— Что ж. Вообще-то, лично у меня денег нет. Но, думаю, не составит большого труда достать их.
— Ты что, совсем с ума сошла?
Генри был в ярости. Она сидела на краю кровати в своем летнем платье без бретелек, которое ему нравилось больше всего, подобрав под себя ноги, и довольно спокойно говорила ему, что собирается переехать в Хараре.
— Здесь невыносимо, — сказала она, вытягивая тоненькую ниточку из шва на платье. Генри смотрел на нее, не в силах вымолвить ни слова.
— С каких это пор? — спросил он наконец.
— О, всегда. В смысле, все было прекрасно, когда мы только приехали, но мне противно жить у черта на куличиках, и больше всего мне противны Фэафилды.
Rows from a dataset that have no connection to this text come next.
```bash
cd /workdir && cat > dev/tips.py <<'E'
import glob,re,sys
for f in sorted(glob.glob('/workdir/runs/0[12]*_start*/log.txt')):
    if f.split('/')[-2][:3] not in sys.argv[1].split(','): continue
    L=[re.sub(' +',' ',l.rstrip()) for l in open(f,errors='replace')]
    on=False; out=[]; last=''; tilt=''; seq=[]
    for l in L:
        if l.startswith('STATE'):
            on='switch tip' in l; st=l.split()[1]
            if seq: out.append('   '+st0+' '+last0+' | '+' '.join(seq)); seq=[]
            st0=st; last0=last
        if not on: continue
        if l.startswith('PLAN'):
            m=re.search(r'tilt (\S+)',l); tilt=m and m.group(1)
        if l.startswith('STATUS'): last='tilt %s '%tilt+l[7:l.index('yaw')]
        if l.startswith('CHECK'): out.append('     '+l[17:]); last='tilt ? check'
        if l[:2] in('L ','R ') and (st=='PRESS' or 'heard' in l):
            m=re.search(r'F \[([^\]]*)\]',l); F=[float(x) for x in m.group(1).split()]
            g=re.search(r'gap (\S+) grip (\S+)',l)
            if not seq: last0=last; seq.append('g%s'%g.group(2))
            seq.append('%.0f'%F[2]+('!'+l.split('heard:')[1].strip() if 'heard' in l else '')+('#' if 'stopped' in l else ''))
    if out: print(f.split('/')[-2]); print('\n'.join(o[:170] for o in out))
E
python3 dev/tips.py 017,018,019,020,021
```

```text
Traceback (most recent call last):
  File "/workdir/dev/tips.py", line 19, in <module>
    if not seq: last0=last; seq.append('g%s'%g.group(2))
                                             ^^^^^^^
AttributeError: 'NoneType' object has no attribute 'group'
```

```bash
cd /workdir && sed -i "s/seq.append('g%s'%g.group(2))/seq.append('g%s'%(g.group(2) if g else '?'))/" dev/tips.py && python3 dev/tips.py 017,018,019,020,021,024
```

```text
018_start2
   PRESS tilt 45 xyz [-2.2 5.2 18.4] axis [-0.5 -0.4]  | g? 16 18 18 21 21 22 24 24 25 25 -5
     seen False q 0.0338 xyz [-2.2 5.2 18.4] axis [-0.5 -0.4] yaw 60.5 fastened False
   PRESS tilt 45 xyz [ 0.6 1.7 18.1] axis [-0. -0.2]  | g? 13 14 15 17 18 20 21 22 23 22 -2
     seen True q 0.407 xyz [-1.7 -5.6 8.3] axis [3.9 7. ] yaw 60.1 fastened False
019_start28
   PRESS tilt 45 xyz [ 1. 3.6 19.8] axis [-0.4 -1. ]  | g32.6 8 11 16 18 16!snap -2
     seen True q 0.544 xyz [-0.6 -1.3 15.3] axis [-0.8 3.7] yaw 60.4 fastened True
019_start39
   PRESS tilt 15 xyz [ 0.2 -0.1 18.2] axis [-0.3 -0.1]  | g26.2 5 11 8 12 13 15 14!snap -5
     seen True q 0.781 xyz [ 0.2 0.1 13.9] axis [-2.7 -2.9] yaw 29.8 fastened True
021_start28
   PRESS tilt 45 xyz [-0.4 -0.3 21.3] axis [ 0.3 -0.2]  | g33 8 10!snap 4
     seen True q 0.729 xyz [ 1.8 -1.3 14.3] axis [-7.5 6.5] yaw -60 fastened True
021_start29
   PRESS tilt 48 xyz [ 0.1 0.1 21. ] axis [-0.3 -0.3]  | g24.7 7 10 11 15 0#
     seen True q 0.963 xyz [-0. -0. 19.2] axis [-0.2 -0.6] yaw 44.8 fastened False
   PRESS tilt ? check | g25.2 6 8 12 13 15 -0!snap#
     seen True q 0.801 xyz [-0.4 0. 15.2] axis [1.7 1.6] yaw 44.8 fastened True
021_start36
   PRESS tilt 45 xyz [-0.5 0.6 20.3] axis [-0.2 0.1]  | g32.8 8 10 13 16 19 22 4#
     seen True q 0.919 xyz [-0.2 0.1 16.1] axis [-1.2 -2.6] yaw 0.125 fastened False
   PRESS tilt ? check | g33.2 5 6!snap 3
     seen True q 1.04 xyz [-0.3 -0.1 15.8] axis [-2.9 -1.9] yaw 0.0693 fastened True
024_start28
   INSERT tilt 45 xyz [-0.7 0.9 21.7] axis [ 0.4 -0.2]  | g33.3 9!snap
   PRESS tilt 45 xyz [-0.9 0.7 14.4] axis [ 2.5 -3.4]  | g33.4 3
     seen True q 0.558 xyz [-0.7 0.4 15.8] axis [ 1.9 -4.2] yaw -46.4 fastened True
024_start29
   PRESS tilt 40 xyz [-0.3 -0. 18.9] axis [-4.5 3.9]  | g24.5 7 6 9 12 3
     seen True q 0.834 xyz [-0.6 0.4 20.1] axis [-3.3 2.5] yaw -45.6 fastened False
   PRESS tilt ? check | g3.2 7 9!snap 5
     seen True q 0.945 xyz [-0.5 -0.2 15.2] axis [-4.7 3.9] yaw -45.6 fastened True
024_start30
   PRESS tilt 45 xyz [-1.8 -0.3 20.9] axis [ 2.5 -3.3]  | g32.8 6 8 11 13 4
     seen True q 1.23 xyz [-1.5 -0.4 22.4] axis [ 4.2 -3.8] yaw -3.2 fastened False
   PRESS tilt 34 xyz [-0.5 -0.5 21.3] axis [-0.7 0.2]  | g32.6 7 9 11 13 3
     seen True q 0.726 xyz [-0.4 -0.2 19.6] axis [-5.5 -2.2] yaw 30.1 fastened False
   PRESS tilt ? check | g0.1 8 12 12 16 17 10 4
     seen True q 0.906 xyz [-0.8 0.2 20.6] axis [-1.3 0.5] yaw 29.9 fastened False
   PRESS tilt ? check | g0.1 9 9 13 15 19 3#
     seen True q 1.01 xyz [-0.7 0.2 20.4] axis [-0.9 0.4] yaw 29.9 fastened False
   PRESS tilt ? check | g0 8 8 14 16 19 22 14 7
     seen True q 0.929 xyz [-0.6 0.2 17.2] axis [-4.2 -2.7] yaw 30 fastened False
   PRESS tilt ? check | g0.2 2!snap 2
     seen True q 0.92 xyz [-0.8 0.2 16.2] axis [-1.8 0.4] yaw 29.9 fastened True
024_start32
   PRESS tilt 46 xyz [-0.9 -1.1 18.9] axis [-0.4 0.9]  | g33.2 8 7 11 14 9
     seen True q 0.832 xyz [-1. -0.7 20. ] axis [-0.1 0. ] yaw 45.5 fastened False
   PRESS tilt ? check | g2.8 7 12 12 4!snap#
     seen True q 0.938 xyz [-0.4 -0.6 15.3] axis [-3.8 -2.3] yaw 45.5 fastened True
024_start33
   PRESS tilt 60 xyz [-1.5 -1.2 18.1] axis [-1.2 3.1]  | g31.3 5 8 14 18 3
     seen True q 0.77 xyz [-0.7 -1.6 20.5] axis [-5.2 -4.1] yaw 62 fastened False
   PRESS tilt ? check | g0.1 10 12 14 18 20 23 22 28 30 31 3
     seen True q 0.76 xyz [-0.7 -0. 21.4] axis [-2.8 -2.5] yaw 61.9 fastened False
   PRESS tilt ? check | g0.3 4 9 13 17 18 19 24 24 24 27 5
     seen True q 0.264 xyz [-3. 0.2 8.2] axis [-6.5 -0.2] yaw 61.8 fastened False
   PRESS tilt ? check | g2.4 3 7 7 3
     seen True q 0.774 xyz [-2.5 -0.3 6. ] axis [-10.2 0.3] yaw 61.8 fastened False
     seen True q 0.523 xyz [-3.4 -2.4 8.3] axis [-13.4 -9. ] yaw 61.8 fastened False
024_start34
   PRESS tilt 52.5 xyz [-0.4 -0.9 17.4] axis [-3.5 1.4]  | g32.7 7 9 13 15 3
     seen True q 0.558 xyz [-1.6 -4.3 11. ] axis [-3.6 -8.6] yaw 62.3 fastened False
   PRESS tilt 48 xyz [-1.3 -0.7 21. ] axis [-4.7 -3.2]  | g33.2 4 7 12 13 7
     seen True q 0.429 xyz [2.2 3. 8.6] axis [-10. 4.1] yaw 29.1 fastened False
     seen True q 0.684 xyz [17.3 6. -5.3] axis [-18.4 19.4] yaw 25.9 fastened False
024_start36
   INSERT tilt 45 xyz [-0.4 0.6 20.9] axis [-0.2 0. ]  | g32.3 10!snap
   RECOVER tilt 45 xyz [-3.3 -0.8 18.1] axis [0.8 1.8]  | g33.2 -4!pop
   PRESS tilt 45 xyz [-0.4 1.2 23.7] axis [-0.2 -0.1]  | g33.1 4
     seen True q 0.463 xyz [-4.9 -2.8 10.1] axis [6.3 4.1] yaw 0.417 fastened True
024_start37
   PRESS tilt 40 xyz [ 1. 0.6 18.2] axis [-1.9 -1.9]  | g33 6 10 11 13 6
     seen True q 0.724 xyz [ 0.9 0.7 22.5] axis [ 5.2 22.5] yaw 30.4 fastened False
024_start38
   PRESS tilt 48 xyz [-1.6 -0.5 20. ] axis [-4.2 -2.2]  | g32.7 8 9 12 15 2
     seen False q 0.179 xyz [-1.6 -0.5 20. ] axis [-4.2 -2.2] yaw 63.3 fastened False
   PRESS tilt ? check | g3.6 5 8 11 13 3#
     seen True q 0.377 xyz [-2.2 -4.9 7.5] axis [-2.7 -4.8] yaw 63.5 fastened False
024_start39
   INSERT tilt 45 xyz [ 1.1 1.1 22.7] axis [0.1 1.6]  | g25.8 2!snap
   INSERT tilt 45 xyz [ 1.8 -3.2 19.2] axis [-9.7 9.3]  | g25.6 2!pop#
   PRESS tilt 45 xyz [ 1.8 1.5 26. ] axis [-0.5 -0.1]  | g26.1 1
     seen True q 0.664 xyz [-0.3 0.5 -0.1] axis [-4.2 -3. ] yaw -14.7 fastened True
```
Я просто не вижу в этом смысла.
— Смысла в чем?
— В том, чтобы притворяться, что ты все еще в Южной Родезии и что все по-прежнему. Годсон говорит…
— И кто этот чертов Годсон?
— Годсон Маримба. Он художник, я уже говорила тебе о нем. Он помогал мне.
— Помогал в чем? — ненароком вдруг вылетело у него. Маримба? Африканец? О боже… нет… только не снова.
— О, ради бога, Генри. Это не то, что ты подумал. Он женат.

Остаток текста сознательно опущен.